Doctors estimated that this underperformance is fuelled by caregivers’ lack of awareness. Too few parents know that the vaccine is necessary for child health, free-of-cost and available at immunization centers nationally. Yet improving vaccine coverage is crucial, as once infected, access to treatment options for infants remain limited especially in Pakistan’s rural, impoverished regions. Dr. Syed Saqlain Ahmad Gillani, National Immunization Program Manager, concluded the session by voicing support for a public-private health sector partnership to increase routine immunization coverage in the country.
One presentation from the day. Photo: Huma Khawar.
Facing such a challenge, medical professionals are not the only ones who need to advocate for vaccination against pneumonia. Following the conclusion of the main session, an advocacy session tailored for teachers and headmistresses of public schools was initiated during which they were informed of the need to prevent pneumonia through other proven, low-cost techniques such as immunization, sound hygienic practices and balanced diets for infants and exclusive breast feeding for six months, ensuring good nutrition.
The teachers also shared various risk factors which make children more prone to pneumonia. Poor parental healthcare seeking was one: when children with severe pneumonia often undergo of trial and error at the field levels, before they actually reach the health facility for the right treatment in time.

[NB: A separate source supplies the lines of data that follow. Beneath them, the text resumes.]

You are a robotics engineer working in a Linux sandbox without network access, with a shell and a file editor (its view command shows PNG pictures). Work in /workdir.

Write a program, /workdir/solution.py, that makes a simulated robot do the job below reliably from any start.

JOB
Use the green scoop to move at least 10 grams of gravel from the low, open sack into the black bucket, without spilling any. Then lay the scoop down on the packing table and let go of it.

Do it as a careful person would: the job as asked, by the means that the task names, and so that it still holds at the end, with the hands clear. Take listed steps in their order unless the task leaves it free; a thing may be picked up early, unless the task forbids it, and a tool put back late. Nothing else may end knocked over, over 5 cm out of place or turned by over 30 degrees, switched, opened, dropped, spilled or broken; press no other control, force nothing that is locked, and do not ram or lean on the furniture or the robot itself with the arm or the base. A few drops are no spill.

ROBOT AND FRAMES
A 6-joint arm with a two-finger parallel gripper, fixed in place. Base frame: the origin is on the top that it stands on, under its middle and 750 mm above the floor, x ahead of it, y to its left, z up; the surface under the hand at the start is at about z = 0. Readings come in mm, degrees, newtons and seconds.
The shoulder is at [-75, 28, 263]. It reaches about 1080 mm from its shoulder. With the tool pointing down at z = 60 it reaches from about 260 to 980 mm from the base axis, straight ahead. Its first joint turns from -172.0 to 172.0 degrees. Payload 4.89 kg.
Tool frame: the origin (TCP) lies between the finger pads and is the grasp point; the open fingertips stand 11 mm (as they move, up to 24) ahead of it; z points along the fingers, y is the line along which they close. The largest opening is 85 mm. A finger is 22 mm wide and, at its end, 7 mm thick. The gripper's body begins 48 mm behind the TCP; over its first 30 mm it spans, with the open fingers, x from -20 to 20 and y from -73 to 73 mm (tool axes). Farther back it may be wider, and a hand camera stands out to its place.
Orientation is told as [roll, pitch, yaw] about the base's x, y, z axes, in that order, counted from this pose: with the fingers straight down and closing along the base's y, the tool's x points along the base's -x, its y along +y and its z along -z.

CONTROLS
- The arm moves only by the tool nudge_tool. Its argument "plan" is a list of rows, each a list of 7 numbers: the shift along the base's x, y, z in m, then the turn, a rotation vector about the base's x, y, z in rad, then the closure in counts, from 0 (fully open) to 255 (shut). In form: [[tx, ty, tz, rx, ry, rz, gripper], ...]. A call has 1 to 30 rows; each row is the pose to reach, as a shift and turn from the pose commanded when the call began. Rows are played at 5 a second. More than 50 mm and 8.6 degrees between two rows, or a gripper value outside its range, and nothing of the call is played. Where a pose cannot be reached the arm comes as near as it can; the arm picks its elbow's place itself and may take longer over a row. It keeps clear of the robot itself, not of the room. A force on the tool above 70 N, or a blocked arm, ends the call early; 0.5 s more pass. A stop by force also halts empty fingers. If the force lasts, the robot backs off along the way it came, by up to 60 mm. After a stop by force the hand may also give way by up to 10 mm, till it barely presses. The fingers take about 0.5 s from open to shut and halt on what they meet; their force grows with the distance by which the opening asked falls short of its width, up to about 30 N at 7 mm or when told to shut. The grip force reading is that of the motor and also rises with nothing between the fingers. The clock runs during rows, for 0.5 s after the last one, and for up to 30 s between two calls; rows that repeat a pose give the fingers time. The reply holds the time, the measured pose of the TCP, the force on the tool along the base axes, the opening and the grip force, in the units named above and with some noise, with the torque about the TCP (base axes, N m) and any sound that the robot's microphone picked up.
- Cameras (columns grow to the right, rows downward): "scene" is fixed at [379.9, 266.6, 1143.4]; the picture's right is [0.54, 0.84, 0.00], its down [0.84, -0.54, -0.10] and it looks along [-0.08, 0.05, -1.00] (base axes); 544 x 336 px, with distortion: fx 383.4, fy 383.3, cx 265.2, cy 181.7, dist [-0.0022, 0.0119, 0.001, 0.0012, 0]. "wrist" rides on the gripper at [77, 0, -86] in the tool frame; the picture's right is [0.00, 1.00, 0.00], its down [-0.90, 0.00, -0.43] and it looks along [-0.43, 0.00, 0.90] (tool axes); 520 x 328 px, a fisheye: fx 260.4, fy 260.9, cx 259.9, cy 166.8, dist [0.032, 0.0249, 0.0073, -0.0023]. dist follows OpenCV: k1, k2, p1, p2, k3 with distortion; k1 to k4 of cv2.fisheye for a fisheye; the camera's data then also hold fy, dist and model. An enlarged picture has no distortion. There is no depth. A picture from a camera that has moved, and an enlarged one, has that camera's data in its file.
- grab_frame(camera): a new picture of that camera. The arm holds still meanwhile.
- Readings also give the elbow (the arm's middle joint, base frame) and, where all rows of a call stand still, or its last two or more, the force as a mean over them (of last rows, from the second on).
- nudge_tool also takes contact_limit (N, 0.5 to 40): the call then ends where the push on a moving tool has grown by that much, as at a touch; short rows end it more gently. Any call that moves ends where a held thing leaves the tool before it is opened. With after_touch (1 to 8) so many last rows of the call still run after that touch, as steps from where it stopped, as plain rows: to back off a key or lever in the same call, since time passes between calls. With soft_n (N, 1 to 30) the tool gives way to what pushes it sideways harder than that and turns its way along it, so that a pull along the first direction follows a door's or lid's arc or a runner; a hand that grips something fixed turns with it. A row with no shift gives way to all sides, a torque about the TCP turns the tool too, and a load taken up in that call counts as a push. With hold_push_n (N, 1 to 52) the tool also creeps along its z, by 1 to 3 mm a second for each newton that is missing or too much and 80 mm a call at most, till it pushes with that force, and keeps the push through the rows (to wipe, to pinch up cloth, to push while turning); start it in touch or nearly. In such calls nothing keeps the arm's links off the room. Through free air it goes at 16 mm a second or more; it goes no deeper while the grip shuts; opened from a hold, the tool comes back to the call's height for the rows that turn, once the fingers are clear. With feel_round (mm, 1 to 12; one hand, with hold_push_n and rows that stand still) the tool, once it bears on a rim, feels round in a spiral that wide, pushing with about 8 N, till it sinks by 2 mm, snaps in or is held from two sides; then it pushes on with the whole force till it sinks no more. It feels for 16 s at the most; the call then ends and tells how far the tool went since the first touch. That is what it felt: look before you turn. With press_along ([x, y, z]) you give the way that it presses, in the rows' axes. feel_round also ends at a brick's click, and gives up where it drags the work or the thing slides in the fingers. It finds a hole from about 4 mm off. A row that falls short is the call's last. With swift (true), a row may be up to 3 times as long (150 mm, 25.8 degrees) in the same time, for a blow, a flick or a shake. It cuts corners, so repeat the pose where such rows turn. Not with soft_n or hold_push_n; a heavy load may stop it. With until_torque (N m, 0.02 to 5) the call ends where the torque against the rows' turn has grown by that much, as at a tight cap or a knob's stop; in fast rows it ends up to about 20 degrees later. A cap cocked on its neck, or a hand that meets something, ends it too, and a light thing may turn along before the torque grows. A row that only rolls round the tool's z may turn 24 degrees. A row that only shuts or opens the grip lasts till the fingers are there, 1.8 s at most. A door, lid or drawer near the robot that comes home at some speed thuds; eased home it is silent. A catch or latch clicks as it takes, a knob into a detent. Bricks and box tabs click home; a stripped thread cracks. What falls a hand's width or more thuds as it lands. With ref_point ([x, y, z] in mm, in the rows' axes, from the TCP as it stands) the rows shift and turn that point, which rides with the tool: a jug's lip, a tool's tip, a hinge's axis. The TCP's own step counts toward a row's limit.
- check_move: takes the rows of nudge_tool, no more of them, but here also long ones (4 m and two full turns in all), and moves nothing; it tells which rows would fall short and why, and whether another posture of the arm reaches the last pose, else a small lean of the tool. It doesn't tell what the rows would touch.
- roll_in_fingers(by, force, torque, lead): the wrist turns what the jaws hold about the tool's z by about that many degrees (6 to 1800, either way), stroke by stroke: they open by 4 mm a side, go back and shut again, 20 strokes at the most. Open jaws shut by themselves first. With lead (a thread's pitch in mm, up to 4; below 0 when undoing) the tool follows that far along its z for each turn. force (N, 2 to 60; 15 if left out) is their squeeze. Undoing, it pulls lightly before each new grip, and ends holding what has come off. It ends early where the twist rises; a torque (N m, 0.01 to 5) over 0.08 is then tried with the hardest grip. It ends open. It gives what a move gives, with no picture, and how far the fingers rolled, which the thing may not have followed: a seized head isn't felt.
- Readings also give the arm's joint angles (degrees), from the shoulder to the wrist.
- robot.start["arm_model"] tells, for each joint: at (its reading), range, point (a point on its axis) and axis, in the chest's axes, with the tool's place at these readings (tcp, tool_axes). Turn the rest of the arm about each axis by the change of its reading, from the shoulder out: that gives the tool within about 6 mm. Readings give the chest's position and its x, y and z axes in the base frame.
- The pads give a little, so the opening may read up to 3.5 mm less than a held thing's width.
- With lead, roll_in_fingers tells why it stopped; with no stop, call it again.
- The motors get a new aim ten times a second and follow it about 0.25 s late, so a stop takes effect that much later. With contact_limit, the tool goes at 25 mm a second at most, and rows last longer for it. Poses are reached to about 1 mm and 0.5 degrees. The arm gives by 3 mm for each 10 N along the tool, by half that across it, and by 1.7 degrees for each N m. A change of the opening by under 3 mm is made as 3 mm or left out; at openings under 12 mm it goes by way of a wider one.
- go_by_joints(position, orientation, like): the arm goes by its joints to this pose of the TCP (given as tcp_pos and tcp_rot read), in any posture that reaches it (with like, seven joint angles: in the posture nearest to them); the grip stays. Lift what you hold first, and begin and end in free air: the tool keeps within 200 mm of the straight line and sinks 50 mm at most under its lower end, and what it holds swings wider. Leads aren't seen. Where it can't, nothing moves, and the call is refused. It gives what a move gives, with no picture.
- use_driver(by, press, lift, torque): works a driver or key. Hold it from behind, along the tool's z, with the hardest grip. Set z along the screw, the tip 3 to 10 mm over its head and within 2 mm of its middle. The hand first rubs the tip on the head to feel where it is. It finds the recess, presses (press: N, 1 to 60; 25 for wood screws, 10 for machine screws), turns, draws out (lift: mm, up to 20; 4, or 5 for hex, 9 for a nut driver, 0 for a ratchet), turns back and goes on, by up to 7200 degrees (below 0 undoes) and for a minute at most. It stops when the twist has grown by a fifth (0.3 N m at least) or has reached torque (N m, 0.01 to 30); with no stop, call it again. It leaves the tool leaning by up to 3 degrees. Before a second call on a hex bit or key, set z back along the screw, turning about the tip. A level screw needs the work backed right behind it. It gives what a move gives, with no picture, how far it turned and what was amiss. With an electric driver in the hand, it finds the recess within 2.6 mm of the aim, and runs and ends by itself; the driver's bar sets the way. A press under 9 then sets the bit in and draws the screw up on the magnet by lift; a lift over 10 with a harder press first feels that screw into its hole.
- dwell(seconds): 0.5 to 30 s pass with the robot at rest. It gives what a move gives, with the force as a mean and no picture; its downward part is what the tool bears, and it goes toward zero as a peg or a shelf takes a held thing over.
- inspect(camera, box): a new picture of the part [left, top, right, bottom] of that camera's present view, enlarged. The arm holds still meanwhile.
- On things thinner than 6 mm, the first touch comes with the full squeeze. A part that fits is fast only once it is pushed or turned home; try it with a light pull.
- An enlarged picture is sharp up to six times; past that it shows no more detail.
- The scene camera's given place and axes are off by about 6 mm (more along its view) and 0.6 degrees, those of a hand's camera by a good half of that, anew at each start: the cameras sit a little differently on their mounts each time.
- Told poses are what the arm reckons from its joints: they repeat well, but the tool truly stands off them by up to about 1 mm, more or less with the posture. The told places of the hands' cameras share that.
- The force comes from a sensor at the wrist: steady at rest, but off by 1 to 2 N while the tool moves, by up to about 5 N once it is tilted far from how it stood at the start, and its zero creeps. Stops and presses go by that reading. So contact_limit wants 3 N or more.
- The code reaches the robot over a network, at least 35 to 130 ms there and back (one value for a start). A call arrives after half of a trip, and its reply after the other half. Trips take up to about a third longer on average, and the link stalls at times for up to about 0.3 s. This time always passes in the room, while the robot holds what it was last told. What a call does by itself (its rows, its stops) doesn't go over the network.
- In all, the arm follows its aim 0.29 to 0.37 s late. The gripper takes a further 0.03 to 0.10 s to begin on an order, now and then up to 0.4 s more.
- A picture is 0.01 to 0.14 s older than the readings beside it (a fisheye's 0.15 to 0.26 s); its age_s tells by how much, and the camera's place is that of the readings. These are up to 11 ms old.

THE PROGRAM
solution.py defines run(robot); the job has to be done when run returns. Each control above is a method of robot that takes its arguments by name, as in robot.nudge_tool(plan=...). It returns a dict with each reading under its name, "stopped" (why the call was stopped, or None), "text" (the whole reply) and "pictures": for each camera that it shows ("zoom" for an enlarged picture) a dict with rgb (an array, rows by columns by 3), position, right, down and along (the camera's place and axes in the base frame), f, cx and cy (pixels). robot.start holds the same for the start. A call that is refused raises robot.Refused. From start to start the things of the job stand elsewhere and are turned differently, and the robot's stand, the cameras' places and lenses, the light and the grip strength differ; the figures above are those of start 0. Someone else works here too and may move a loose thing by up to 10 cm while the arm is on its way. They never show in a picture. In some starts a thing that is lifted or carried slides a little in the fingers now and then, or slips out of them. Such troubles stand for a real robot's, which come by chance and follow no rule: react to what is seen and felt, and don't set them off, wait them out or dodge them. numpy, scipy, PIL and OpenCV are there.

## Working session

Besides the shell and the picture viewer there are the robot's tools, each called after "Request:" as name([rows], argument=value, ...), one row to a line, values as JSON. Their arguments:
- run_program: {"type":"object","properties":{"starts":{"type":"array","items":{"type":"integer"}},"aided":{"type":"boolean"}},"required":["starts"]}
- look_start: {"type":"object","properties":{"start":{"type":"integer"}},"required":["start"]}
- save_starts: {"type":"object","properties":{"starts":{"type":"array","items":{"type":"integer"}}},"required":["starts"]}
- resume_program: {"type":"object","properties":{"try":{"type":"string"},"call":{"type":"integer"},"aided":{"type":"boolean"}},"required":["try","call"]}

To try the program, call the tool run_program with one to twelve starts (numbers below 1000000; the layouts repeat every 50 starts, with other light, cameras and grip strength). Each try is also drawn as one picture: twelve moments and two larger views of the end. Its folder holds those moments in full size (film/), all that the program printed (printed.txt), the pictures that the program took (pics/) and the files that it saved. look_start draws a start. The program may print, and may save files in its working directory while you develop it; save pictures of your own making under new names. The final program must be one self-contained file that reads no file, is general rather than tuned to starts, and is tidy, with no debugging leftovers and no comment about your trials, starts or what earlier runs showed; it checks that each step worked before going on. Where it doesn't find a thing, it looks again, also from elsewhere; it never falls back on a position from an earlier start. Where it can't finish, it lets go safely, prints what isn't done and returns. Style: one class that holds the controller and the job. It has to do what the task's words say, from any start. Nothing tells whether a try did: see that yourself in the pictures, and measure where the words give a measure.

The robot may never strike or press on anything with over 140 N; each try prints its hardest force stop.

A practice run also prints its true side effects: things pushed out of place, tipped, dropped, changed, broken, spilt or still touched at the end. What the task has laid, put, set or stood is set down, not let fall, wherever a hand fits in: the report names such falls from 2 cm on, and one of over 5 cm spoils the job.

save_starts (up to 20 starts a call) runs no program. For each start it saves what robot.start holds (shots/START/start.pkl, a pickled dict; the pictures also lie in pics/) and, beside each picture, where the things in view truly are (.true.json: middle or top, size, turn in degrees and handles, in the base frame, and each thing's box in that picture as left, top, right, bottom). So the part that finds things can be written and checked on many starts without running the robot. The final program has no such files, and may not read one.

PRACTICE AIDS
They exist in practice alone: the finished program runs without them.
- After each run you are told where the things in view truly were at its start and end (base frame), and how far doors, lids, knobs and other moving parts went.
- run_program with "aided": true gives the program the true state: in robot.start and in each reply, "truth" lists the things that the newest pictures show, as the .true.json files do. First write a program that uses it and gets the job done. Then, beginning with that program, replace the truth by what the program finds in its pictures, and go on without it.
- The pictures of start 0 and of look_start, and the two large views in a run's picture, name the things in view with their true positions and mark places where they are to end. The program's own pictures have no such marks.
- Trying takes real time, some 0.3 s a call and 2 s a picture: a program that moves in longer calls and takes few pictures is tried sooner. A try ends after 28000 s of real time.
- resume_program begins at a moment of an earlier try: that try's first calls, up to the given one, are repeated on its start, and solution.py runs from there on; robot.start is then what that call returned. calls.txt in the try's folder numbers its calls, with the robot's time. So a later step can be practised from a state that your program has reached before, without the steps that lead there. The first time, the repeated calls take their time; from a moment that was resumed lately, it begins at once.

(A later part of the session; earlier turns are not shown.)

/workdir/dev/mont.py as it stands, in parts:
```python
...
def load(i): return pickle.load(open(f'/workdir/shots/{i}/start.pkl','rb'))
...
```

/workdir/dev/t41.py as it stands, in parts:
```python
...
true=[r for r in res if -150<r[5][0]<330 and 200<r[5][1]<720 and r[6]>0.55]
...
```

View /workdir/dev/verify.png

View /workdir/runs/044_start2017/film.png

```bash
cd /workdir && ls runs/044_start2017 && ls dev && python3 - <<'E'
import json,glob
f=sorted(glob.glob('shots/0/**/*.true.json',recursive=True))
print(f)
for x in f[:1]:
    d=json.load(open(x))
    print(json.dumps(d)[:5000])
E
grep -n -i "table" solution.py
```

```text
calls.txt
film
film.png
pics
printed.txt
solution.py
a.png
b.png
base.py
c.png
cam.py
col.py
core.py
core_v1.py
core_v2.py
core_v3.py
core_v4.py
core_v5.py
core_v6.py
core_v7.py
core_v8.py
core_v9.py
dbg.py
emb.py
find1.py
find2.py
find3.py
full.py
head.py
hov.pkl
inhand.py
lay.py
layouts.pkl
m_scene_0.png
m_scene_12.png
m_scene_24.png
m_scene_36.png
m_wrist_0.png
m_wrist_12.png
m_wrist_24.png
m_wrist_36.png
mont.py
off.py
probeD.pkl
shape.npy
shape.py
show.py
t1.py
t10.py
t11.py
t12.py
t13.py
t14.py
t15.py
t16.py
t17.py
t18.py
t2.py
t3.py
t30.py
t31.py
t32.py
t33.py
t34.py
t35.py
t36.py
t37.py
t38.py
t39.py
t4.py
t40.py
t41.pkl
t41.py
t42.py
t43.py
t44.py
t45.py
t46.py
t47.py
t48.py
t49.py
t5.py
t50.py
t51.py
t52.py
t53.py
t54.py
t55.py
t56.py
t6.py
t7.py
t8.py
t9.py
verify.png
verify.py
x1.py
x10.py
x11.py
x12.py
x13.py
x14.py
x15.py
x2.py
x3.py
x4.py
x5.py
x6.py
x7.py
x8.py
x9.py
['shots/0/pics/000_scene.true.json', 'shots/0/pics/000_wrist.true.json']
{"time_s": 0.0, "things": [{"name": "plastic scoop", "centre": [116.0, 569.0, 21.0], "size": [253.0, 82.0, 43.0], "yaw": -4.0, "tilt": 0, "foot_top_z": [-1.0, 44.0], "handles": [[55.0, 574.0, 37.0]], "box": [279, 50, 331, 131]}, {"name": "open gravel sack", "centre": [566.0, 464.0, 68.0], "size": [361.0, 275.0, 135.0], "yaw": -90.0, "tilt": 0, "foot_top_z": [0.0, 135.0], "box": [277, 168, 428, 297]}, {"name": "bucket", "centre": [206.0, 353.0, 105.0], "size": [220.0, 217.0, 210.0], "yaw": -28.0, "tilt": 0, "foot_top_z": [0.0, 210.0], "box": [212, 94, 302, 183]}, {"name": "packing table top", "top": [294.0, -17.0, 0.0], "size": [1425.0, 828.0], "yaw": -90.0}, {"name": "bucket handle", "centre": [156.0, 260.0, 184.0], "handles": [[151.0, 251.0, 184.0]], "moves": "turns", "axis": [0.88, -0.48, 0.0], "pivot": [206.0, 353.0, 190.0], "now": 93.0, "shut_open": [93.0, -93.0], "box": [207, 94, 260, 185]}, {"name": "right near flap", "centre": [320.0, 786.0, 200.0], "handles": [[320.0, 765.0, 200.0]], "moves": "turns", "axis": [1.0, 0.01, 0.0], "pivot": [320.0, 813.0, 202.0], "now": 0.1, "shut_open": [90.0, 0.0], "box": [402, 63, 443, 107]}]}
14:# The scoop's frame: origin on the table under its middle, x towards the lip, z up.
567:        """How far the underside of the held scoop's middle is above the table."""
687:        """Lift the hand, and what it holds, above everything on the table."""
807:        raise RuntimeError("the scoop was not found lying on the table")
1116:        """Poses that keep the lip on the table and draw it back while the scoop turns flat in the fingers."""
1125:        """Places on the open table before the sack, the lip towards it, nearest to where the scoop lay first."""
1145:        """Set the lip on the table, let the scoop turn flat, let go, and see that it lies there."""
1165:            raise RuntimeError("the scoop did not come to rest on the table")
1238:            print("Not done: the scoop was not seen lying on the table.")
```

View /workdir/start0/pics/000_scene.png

Exposure to indoor smoke, which in rural Pakistan is an issue for more than 60% of families, is also damaging beyond imagination. There, an average household size is seven, which makes overcrowding (i.e the number of people sharing same room where children sleep) is another important factor contributing to pneumonia.
The teachers agreed that, more than ever before, we know how to protect and prevent children from catching pneumonia, and how to treat those suffering with this illness. They returned home to spread the message.